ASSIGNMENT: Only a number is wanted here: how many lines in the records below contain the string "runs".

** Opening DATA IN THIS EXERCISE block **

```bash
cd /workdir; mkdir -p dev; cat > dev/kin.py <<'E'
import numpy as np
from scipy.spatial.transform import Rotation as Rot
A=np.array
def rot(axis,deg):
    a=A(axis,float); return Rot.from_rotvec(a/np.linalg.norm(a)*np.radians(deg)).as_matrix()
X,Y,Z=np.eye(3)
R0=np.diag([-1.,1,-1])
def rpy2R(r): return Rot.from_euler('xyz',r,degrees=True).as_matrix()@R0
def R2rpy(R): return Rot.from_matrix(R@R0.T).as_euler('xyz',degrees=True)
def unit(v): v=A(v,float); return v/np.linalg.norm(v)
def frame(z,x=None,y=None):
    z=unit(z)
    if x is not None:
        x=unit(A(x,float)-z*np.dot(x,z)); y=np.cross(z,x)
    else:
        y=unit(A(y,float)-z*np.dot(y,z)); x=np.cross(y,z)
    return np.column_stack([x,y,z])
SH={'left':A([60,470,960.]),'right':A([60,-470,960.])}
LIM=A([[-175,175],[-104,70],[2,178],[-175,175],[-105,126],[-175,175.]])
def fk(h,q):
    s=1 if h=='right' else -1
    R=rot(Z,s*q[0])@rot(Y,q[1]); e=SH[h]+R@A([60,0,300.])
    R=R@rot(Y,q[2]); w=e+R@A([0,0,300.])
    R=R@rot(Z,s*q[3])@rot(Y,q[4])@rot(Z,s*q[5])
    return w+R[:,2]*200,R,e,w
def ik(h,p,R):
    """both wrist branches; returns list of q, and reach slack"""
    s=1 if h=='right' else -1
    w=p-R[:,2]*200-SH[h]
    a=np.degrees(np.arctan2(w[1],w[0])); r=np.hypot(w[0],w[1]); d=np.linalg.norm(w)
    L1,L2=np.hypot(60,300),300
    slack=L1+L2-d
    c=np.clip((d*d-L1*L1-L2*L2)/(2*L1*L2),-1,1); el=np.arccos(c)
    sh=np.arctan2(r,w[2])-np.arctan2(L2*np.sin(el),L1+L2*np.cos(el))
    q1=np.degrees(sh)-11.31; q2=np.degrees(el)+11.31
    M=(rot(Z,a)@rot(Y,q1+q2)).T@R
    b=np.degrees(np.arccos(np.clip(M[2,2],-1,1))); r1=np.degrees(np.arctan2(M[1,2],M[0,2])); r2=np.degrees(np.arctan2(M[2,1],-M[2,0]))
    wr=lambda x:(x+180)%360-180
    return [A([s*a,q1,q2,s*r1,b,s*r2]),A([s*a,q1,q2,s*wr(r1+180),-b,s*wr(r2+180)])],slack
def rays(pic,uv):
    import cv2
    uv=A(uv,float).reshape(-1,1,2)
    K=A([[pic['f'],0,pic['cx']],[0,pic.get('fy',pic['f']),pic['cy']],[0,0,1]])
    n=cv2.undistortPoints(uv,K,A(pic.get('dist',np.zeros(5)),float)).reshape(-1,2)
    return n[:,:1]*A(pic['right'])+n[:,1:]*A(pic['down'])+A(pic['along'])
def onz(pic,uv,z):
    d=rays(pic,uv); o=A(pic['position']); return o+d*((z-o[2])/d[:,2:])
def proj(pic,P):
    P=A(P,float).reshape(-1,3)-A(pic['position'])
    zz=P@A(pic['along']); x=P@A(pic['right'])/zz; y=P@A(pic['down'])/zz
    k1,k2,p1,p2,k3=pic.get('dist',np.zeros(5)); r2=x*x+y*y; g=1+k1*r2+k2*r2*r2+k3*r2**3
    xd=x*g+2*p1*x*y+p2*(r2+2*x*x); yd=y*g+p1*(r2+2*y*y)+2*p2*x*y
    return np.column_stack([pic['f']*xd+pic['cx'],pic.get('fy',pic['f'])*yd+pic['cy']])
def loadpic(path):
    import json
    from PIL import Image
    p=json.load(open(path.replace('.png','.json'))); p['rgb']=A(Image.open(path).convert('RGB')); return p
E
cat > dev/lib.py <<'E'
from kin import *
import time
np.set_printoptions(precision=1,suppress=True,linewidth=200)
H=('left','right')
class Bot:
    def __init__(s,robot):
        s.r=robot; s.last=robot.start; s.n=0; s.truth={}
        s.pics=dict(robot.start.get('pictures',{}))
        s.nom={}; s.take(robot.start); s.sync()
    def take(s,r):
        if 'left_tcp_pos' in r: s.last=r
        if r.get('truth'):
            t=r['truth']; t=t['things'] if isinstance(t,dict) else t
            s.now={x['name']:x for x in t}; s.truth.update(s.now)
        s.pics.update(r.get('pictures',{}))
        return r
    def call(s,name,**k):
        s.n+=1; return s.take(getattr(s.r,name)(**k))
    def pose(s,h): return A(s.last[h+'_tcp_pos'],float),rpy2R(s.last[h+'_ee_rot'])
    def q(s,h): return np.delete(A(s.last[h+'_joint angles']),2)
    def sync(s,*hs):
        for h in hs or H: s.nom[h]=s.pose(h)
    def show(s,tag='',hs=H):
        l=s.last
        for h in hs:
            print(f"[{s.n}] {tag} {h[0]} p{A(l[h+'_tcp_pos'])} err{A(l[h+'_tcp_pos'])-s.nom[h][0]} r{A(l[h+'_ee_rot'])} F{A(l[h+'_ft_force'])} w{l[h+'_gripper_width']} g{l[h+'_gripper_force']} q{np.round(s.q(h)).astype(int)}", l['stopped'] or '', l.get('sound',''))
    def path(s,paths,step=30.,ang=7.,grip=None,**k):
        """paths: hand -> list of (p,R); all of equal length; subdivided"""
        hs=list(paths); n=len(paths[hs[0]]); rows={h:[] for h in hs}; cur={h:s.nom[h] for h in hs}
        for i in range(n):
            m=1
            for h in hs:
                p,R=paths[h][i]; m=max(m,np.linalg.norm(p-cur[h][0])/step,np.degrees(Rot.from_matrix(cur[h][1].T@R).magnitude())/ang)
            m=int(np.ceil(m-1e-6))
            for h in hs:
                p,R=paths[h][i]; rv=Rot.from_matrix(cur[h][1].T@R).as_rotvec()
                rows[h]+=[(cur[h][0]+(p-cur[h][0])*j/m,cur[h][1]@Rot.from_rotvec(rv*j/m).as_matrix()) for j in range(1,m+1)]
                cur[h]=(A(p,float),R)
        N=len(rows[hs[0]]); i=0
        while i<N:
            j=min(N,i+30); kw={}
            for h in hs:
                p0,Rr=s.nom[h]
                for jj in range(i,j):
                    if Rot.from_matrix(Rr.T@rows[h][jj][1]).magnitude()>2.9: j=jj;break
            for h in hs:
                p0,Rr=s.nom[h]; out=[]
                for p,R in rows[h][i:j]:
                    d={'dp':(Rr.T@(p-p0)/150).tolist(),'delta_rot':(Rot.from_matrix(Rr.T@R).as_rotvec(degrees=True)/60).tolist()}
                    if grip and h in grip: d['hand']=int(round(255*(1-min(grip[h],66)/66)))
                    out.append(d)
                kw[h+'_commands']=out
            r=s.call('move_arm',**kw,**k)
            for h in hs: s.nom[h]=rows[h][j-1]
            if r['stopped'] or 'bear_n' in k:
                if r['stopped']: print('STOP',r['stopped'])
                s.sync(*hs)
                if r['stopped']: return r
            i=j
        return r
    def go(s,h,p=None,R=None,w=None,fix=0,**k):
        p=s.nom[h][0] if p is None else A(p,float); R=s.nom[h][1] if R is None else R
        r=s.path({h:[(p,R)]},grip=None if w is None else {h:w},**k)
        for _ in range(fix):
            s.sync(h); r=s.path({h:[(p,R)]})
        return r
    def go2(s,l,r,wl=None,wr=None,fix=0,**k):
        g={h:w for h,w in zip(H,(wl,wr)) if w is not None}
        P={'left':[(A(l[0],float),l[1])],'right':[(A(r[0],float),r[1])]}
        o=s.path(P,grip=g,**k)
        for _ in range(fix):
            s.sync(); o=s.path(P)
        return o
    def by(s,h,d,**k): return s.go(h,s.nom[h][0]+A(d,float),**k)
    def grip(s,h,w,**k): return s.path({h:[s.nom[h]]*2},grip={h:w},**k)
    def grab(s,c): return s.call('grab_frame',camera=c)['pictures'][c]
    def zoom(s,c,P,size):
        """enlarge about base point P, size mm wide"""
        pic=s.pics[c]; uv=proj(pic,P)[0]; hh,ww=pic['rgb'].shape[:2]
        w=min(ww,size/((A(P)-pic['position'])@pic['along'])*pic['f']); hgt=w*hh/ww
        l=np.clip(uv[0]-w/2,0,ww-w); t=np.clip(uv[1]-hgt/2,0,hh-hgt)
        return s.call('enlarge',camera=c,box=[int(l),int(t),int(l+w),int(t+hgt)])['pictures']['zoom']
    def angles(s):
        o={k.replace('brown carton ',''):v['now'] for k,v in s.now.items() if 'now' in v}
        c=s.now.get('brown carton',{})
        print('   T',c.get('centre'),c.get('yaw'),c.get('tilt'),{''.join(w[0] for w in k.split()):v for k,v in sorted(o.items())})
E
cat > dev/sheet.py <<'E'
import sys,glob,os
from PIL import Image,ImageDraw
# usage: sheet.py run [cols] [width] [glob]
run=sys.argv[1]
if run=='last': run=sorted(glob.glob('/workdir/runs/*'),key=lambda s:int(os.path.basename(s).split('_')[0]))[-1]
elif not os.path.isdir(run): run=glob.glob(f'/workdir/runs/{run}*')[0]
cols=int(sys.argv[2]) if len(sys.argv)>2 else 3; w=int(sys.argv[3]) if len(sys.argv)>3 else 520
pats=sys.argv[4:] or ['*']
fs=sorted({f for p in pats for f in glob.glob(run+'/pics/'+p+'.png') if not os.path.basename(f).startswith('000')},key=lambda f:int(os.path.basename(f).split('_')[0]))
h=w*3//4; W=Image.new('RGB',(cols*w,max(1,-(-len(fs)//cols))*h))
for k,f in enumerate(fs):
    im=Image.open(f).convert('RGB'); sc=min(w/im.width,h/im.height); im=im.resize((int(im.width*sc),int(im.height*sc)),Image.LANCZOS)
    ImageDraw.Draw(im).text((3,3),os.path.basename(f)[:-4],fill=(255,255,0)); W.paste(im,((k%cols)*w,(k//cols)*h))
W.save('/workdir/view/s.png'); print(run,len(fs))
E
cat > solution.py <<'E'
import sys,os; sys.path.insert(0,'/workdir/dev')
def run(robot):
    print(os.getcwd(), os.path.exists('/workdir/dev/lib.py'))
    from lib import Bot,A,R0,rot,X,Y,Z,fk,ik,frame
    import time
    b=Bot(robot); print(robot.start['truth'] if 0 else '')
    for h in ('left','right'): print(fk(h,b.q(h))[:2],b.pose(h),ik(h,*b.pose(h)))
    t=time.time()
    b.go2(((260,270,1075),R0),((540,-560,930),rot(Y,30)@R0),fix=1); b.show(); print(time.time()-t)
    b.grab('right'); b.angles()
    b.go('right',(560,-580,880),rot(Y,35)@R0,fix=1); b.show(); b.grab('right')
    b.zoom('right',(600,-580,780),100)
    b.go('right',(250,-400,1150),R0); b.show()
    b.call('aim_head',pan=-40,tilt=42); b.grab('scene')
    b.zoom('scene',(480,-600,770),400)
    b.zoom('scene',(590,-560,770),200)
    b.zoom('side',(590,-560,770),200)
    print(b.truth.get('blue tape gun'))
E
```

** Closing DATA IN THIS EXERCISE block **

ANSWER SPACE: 2